The politics of tax and spend is close to the heart of Britain’s general election campaign. And yet the quality of economic commentary is very shallow. Here is my attempt at something deeper.

Running government finances is not like running a household budget. The primary constraint on a household budget is money, which can be treated as a fixed resource, and can be stored for use at a future date (so long as inflation is not a major factor). But looking at an economy as a whole, money is just an economic tool, a means to an end. Hoarding it is pointless. Money is tactics, not strategy.

So to look at matters strategically we need to take money out of the picture, and ask what it is that we are trying to achieve. A higher level of public services? More private consumption? More investment for the future? All of these things are constrained by real resources. By which we mainly mean people. If we want to increase the level of consumption or investment, more people need to be put to work, or the same number of people need to work harder or more productively. The latter may also be a function of capital assets, but capital assets are created by people working in earlier periods and forgoing consumption.

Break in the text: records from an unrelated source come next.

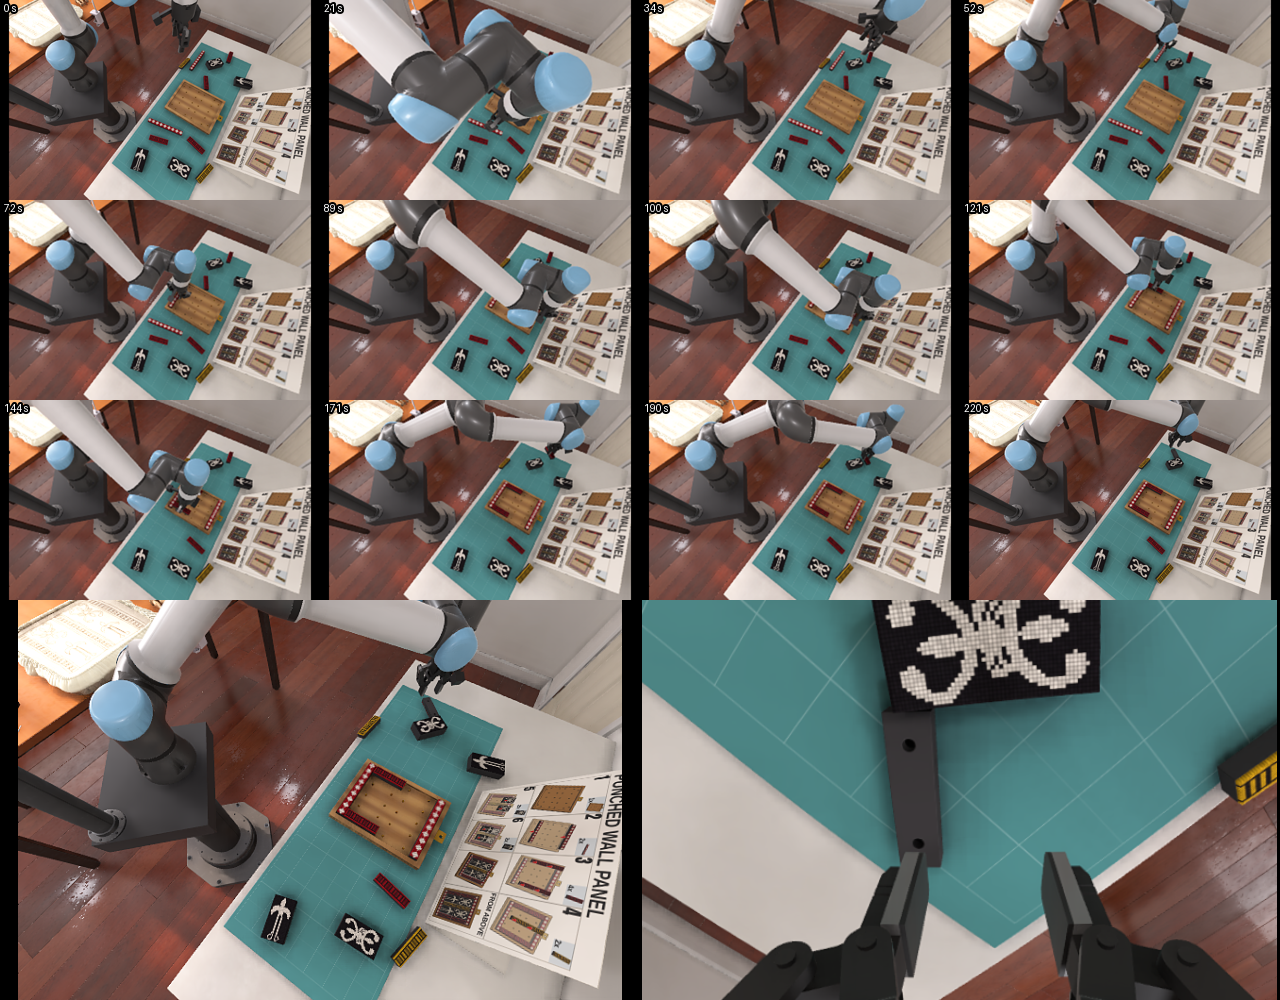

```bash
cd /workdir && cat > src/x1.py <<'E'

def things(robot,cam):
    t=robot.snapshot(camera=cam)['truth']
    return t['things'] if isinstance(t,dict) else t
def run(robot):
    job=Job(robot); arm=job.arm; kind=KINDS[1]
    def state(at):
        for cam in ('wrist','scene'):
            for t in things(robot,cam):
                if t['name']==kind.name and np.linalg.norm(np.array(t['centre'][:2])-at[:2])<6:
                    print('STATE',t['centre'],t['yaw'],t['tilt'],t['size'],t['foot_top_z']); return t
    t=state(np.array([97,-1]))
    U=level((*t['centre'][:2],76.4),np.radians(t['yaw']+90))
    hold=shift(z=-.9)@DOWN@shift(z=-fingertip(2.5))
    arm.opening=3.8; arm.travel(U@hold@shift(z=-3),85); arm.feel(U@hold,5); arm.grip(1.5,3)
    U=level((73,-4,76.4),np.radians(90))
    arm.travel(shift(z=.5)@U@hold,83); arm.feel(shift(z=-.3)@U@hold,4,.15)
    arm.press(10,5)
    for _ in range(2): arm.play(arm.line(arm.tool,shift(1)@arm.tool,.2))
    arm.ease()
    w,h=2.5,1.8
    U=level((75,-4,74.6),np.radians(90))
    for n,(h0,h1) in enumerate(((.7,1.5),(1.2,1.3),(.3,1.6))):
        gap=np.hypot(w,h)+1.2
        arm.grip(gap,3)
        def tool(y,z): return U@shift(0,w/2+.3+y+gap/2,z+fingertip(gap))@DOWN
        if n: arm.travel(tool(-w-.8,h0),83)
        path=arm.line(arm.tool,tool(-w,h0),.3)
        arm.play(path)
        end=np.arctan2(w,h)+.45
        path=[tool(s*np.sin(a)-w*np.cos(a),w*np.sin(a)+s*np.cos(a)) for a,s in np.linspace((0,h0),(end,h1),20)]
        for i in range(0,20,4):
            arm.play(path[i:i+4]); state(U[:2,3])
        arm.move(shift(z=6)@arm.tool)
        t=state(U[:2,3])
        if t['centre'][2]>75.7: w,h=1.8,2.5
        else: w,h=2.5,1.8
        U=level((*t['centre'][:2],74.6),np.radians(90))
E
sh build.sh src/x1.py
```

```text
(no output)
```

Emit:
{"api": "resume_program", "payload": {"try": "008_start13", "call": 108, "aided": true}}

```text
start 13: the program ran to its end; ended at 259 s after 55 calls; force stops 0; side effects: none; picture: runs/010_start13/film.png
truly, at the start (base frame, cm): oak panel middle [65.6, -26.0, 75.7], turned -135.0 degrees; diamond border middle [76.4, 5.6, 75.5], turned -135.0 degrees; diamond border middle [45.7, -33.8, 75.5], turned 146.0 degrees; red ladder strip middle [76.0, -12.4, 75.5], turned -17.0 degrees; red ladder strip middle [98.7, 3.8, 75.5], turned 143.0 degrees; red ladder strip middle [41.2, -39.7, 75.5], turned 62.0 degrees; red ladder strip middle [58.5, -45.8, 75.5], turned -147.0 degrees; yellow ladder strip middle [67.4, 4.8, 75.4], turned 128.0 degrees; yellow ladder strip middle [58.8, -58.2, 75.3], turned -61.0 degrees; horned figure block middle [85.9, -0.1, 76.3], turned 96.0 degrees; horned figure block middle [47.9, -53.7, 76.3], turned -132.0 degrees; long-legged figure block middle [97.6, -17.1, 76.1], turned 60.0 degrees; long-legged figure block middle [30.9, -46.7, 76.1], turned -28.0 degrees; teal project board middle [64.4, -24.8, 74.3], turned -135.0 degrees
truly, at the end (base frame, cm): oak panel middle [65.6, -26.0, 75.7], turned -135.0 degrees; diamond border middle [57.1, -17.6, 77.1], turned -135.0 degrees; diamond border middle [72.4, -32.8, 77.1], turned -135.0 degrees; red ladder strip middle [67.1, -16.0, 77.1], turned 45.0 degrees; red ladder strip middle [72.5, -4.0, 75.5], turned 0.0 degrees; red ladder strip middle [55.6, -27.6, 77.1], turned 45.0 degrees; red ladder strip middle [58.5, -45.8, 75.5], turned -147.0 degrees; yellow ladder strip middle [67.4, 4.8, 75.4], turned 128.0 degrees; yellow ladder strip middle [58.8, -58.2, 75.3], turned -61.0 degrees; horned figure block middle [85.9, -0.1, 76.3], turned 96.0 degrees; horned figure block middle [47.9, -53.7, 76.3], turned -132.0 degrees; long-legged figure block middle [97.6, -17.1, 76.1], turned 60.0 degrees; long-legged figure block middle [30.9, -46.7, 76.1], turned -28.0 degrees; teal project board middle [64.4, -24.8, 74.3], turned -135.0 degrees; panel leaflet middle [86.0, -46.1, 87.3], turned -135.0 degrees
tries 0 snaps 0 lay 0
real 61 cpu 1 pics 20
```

So, if you want to expand public services, the question arises as to where the extra resources are to come from. If you are hiring 10,000 extra policemen, those individuals may be doing nothing now, in which case the economy as whole expands costlessly. Or they may be doing important jobs elsewhere, in which case the recruitment will potentially reduce the production levels of their previous employers. And what if you simply raise the level of pay for the same work? Or increase the level of a cash benefit. That is a way of raising the levels of consumption for those targeted individuals. Who is to produce those extra things they are to consume?

And so we come to a central question of fact, which is discussed surprising little. The left claim that there is plenty of spare capacity in the economy, so if we expand the consumption of the disadvantaged, or the reach of public services, the economy as a whole will respond by utilising those spare resources, and nobody is disadvantaged. This idea goes by the term “Keynesianism”. It is more likely to be true in a recession than at the height of a boom. The right thinks that spare capacity is not so easily manipulated, and such expansion will usually come at the cost of private consumption, whether that is intended or not. And in Britain, when employment is at record levels, and we are still net importers of goods, this is not so easily dismissed. Some on the left counter with the hope that any reduced consumption will be by the rich, of luxury goods.

But many more thoughtful observers think that there is still spare capacity in the economy. They point to low levels of pay and productivity in many places. If there was more pressure from the demand side of the economy, then private sector produces might sharpen up and become more productive. And if the extra public resources were directed well, into investment, then that will help expand future capacity too. The likelihood of these outcomes depends a lot on the tactics.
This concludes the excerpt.